Six things you can do for liver health - Fusion Health

Six things you can do for liver health

If you’re feeling like it’s time to give your liver some TLC, here are some diet and lifestyle changes you can make to help support your liver health. Try some or all of them for a couple of weeks to give your liver some extra love.

1. Eat more fresh fruit and veg

Most of us in Australia don’t meet the recommended servings of fruit and veg each day.1

When thinking about ways to support your liver, choose the fruits and vegetables you eat carefully. Some are high in amines and salicylates – these are naturally occurring substances, but some people are sensitive to them and they can cause reactions if their liver has trouble breaking them down and they start to accumulate in the body. The table below lists a selection of fruit and veggies that are quite low in amines and salicylates.2

FRESH VEGETABLES

Asparagus, dried beans (all types except for borlotti), beetroot, cabbage, carrots, cauliflower, celery, garlic, green beans, lentils, leeks, mushrooms, onions, potatoes, pumpkin, rhubarb, shallots, spinach, sprouts, tomatoes

FRESH FRUIT

Bananas, figs, kiwifruit, lemon, lime, mango, passionfruit, pawpaw, pear (peeled), pomegranate

 

There’s a lot of choice there, enabling you to have a varied diet while looking after your liver. Try experimenting with foods and recipes that you wouldn’t usually try - this ginger and shiitake congee is a delicious way to get started!

2. Stop drinking alcohol and soft drinks

It’s never a good idea to overindulge on alcohol or soft drinks, but if you’re trying to support your liver its best to cut them out completely for a few weeks.

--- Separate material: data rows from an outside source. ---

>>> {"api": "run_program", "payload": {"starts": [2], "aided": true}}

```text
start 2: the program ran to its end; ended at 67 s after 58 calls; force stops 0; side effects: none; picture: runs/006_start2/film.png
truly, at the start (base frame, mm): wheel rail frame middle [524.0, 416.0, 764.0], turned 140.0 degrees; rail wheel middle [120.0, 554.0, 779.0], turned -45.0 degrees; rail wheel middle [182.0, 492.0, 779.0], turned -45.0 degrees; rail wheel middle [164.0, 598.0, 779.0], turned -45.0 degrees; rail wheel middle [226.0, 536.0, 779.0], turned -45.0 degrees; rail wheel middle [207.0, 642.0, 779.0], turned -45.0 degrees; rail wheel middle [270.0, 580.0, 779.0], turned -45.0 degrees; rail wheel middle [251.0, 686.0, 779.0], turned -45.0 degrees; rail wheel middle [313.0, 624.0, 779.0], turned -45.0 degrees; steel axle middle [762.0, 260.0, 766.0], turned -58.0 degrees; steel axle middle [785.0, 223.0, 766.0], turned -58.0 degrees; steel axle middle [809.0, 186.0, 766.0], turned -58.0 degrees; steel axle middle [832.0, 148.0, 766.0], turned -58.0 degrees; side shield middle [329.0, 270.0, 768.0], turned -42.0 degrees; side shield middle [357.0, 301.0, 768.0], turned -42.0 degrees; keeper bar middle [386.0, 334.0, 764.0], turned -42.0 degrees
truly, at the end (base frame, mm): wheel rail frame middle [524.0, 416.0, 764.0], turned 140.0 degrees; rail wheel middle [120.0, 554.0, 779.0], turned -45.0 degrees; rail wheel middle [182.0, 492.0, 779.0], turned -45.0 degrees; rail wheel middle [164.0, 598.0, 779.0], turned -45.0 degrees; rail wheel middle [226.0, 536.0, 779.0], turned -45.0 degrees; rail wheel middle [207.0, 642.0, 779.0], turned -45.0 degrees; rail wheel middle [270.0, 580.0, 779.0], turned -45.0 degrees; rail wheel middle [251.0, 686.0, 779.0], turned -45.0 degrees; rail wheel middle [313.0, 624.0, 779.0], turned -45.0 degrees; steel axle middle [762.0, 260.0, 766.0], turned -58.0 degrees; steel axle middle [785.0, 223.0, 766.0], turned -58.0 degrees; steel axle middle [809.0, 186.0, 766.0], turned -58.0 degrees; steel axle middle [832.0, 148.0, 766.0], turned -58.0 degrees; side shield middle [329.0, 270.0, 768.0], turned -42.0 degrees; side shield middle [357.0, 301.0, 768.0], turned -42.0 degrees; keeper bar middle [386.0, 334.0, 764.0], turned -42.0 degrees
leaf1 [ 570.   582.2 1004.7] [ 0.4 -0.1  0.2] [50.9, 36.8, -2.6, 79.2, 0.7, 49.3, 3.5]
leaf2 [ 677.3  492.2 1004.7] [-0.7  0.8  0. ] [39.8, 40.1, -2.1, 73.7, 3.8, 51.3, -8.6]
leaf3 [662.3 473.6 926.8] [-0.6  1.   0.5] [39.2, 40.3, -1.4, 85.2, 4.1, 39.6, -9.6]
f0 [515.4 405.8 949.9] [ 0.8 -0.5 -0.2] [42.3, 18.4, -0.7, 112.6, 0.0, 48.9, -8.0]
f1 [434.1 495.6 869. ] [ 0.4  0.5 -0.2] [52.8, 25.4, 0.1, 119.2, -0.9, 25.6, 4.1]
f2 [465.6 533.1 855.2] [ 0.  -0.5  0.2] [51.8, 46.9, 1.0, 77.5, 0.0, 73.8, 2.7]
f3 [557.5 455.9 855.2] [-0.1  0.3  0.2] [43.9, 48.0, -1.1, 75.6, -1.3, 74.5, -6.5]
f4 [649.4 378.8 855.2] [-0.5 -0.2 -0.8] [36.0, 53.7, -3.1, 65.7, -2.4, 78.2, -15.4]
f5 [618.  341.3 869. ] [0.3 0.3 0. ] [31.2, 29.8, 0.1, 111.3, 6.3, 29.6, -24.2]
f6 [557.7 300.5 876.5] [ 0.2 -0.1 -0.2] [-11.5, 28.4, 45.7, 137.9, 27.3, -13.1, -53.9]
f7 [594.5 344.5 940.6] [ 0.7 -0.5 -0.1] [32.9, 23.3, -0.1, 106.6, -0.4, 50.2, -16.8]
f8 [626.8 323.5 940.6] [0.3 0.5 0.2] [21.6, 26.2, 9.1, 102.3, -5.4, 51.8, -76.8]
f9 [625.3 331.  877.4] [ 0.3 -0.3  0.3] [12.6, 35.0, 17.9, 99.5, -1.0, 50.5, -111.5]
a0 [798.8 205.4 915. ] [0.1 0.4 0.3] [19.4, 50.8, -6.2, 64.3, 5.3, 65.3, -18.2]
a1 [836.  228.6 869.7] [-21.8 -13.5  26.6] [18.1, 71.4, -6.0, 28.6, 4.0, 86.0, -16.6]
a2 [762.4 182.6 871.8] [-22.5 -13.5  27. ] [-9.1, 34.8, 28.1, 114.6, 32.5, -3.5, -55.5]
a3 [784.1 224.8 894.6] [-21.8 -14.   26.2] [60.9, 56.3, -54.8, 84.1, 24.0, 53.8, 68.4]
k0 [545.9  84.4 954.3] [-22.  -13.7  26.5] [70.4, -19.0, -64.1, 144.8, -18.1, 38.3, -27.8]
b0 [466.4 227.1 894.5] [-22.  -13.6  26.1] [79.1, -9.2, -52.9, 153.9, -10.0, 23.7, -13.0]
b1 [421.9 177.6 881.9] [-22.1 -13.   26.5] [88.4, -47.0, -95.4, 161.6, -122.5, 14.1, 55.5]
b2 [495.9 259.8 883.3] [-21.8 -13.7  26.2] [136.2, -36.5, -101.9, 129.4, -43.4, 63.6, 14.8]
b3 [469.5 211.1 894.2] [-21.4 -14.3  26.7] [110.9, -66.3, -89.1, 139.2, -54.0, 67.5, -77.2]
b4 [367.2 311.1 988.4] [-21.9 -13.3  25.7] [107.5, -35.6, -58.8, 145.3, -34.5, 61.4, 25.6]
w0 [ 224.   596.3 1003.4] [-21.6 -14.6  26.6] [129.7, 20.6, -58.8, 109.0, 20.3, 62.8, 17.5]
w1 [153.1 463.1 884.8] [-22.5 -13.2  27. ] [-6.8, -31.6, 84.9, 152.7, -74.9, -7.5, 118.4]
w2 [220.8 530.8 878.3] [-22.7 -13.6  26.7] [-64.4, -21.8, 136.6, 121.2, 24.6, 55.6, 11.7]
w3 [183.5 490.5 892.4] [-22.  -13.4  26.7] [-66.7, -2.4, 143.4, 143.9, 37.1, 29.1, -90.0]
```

When your liver breaks down alcohol it creates a toxic substance called acetaldehyde. Then it turns this substance into something harmless that our bodies can get rid of. But when we drink too much alcohol, it’s challenging for our liver to keep up.3

Both regular and diet soft drinks can cause problems. The sugar in regular soft drink causes, as well as the artificial sweeteners in diet soft drinks, can lead to inflammation in the body, including in the liver.4

3. Eat less fatty fried foods

Trans fats are naturally occurring unsaturated fats that exist in animal fat and dairy. However, when oil is heated for a long time, some of the fats present turn into a type of trans fats called industrial trans fats which aren’t good for our health. Industrial trans fats cause more fat to be stored in the liver.5

4. Take some herbs

Milk thistle, found in Fusion Liver Tonic, has a long history of traditional use in Western herbal medicine as a liver tonic to support liver health. Milk thistle also has anti-inflammatory and antioxidant properties.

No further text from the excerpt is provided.